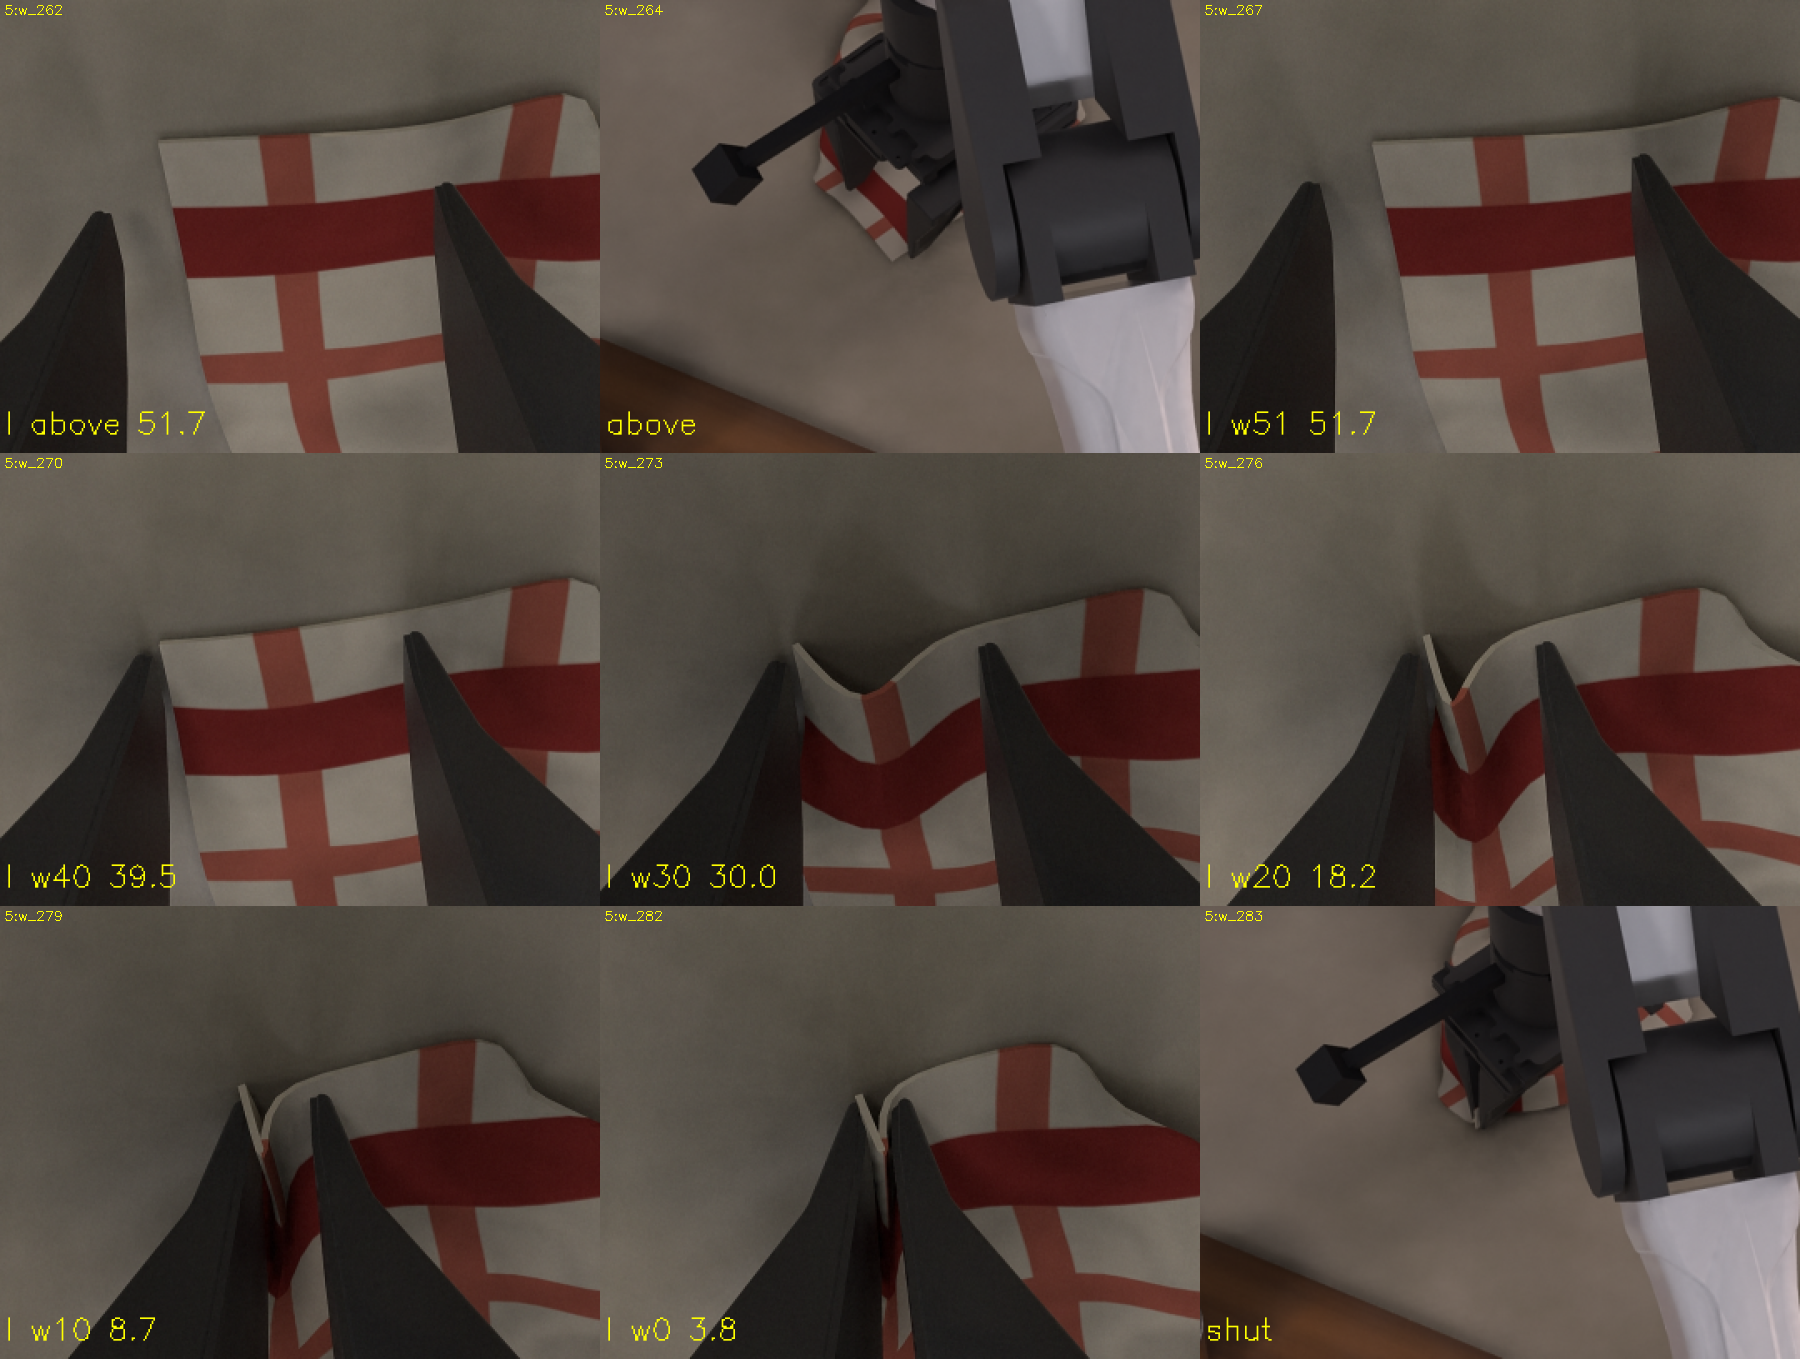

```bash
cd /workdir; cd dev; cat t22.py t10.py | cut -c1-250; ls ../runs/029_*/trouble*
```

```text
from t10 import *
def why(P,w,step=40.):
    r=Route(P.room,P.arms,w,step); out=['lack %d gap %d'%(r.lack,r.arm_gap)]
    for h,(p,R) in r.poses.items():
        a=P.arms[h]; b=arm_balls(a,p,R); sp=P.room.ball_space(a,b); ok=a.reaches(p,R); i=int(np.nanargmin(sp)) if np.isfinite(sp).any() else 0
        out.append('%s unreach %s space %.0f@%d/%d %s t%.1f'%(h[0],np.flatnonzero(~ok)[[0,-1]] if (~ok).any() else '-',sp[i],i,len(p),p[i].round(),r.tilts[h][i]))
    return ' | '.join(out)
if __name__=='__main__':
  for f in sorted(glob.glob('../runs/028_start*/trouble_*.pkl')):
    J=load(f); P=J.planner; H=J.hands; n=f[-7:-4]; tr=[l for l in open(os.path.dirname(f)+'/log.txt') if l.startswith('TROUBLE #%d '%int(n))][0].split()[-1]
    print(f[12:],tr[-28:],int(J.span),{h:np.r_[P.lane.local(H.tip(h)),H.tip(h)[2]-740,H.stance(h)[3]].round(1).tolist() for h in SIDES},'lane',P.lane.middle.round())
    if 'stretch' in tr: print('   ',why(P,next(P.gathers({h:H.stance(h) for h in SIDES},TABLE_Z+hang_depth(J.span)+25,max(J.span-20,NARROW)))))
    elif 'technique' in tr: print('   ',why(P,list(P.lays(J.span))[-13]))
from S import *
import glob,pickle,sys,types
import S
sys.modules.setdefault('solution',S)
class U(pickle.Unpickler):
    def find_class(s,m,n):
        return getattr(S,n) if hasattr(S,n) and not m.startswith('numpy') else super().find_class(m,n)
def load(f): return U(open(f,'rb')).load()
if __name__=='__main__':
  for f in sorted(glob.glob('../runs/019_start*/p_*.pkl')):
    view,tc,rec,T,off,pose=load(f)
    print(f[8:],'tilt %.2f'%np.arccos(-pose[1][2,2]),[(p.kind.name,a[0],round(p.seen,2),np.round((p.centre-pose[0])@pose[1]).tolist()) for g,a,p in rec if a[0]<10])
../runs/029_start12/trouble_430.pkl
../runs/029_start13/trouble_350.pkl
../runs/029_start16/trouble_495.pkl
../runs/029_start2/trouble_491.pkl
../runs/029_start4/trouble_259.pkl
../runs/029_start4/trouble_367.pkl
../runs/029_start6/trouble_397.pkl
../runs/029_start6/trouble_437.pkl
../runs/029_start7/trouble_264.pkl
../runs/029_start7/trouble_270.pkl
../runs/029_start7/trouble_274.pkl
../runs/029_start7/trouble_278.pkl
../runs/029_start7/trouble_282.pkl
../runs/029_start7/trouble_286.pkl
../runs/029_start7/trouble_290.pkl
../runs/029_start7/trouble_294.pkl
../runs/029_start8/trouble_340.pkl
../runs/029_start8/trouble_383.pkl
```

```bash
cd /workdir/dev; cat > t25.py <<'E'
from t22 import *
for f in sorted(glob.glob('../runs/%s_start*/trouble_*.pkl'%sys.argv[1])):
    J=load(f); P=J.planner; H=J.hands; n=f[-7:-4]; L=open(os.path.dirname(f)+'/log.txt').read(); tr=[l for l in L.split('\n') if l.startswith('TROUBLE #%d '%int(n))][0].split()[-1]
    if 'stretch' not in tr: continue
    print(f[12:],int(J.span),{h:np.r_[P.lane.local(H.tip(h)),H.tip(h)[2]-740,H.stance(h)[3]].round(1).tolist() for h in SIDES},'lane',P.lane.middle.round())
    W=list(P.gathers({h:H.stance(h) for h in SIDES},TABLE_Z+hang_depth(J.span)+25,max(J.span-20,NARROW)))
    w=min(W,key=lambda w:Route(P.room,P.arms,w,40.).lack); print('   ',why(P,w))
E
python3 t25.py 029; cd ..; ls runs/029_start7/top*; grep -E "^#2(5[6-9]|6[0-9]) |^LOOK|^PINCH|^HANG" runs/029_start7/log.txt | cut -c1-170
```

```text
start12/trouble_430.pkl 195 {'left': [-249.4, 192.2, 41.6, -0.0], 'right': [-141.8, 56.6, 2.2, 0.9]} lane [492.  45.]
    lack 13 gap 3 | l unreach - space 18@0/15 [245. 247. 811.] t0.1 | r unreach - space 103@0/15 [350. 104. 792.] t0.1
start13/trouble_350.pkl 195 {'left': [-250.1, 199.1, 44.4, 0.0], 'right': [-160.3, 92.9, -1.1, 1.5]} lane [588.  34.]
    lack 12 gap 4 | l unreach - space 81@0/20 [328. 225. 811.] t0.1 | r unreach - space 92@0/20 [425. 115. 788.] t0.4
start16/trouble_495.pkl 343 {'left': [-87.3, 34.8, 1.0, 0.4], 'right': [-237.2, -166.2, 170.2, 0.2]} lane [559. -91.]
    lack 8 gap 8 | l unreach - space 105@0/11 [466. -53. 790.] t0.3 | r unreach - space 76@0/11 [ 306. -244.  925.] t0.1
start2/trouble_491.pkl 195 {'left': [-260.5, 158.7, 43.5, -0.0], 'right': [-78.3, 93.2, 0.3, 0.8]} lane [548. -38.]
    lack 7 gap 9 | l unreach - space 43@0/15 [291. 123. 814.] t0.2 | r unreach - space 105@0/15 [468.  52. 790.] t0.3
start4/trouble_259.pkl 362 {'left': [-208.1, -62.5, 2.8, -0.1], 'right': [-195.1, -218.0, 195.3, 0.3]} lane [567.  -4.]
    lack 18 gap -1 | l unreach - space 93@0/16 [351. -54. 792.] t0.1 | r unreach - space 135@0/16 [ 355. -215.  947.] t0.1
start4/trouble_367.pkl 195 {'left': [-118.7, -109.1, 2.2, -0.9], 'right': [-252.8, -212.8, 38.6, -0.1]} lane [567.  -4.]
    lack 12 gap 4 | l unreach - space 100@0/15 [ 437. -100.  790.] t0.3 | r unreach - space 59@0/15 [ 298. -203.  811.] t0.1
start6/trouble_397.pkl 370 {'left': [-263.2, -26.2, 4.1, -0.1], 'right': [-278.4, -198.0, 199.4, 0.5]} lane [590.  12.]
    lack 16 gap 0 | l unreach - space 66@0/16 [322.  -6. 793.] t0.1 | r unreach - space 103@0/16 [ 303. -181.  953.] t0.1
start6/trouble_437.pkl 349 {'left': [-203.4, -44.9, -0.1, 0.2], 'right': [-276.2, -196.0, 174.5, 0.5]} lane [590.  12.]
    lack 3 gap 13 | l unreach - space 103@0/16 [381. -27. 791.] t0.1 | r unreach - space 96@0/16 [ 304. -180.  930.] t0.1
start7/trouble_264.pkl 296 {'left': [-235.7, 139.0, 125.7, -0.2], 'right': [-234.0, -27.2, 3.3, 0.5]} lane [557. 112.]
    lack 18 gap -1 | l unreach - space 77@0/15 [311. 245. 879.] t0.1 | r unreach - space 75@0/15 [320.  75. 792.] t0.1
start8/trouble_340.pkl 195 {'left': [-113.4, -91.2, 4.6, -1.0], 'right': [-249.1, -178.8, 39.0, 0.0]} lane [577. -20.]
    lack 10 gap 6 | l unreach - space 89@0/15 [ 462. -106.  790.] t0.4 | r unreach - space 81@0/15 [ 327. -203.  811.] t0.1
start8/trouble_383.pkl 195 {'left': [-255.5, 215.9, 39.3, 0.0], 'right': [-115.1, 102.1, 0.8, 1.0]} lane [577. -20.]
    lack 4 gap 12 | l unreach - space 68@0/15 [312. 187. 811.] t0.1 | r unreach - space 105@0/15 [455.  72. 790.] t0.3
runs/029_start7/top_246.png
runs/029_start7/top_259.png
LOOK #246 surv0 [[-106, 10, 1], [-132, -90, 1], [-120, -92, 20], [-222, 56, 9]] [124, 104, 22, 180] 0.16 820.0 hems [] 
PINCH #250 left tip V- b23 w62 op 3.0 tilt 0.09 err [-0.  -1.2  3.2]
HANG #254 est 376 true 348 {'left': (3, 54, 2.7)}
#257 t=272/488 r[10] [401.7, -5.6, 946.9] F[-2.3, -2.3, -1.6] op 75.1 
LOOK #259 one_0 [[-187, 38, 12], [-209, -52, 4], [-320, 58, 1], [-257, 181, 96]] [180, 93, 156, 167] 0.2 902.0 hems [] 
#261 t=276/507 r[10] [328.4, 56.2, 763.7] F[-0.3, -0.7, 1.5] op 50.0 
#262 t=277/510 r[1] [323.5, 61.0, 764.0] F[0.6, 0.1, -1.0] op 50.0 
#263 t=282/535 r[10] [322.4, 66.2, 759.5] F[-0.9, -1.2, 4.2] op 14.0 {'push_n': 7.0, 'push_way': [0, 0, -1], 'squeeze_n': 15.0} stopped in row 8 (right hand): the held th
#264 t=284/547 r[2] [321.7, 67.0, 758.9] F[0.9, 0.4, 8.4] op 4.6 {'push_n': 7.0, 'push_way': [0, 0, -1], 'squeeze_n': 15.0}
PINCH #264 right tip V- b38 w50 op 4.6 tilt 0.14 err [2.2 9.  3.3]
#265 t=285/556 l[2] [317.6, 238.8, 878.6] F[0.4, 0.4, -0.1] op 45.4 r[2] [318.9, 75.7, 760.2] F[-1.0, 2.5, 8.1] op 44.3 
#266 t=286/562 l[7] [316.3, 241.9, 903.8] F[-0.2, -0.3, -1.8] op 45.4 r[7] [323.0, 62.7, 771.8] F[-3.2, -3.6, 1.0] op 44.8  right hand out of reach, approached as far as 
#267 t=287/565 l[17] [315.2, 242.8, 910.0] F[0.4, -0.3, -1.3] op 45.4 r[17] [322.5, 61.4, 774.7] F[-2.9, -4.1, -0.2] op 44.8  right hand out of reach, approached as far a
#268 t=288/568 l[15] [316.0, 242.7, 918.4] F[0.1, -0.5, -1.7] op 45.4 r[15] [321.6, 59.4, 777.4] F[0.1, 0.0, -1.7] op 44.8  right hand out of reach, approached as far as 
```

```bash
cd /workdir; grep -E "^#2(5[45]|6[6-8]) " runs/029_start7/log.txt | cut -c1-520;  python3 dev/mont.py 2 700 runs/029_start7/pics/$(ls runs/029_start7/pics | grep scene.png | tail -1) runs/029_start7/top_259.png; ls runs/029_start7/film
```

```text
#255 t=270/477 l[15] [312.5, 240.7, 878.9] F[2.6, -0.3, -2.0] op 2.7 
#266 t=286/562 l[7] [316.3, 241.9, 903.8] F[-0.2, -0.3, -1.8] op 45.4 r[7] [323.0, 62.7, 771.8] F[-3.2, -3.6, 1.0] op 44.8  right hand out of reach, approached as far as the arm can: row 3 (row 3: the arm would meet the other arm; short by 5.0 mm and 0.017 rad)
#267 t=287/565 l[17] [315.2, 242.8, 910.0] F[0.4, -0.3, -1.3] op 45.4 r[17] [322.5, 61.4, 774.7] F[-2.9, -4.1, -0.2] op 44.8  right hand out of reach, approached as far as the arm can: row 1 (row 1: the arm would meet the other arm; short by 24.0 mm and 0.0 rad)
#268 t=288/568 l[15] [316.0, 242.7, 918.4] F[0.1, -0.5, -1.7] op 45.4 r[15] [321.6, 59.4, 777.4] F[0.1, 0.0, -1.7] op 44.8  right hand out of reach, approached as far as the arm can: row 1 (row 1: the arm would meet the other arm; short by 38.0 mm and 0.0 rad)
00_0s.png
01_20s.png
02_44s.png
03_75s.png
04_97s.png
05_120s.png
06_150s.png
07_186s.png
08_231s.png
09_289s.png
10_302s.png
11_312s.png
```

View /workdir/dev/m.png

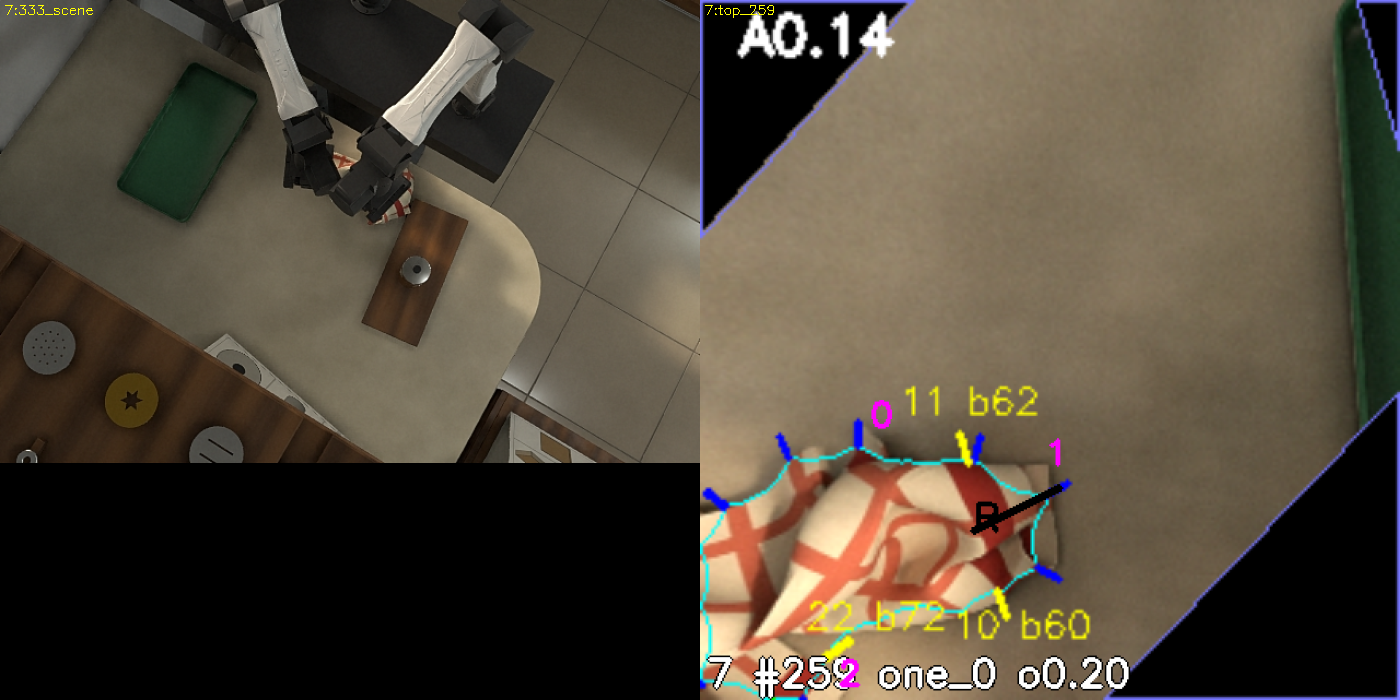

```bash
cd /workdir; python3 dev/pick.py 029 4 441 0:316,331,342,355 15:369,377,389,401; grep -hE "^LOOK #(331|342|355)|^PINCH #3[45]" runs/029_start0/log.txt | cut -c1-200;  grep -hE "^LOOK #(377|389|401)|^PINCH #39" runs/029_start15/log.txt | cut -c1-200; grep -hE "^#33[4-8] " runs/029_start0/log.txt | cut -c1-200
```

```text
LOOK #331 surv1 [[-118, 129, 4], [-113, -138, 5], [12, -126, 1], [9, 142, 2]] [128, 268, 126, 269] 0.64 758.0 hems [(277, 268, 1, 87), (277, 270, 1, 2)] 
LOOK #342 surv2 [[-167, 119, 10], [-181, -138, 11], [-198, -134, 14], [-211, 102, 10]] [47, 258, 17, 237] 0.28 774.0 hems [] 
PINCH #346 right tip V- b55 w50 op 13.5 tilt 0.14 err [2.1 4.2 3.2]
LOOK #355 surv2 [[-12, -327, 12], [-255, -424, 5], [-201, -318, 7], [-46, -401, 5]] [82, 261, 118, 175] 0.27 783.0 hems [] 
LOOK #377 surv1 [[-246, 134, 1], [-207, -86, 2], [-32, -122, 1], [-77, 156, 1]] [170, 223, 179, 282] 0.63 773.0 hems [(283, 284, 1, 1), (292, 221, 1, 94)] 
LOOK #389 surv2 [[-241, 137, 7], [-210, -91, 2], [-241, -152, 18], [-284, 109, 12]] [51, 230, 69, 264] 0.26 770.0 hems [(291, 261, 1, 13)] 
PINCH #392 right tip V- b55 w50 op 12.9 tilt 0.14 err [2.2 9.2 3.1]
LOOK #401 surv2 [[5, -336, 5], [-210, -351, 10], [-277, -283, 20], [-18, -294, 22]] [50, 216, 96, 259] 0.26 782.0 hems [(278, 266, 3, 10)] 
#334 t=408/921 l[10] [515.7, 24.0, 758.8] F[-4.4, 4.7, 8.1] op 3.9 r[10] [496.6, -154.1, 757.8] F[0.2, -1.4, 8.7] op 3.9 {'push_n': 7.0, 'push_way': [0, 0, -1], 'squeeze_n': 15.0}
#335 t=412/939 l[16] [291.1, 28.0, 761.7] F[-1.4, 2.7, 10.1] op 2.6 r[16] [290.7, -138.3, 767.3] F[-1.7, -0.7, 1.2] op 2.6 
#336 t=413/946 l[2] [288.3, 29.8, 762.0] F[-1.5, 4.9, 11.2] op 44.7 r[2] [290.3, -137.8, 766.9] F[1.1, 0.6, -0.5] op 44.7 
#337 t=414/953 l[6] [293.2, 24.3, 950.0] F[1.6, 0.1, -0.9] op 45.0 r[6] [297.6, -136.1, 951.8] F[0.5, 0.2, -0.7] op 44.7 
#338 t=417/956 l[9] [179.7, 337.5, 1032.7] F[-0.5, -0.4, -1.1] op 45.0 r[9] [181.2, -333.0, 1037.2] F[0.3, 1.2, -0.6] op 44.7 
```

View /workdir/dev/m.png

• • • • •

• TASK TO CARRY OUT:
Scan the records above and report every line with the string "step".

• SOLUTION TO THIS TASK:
def why(P,w,step=40.):
    r=Route(P.room,P.arms,w,step); out=['lack %d gap %d'%(r.lack,r.arm_gap)]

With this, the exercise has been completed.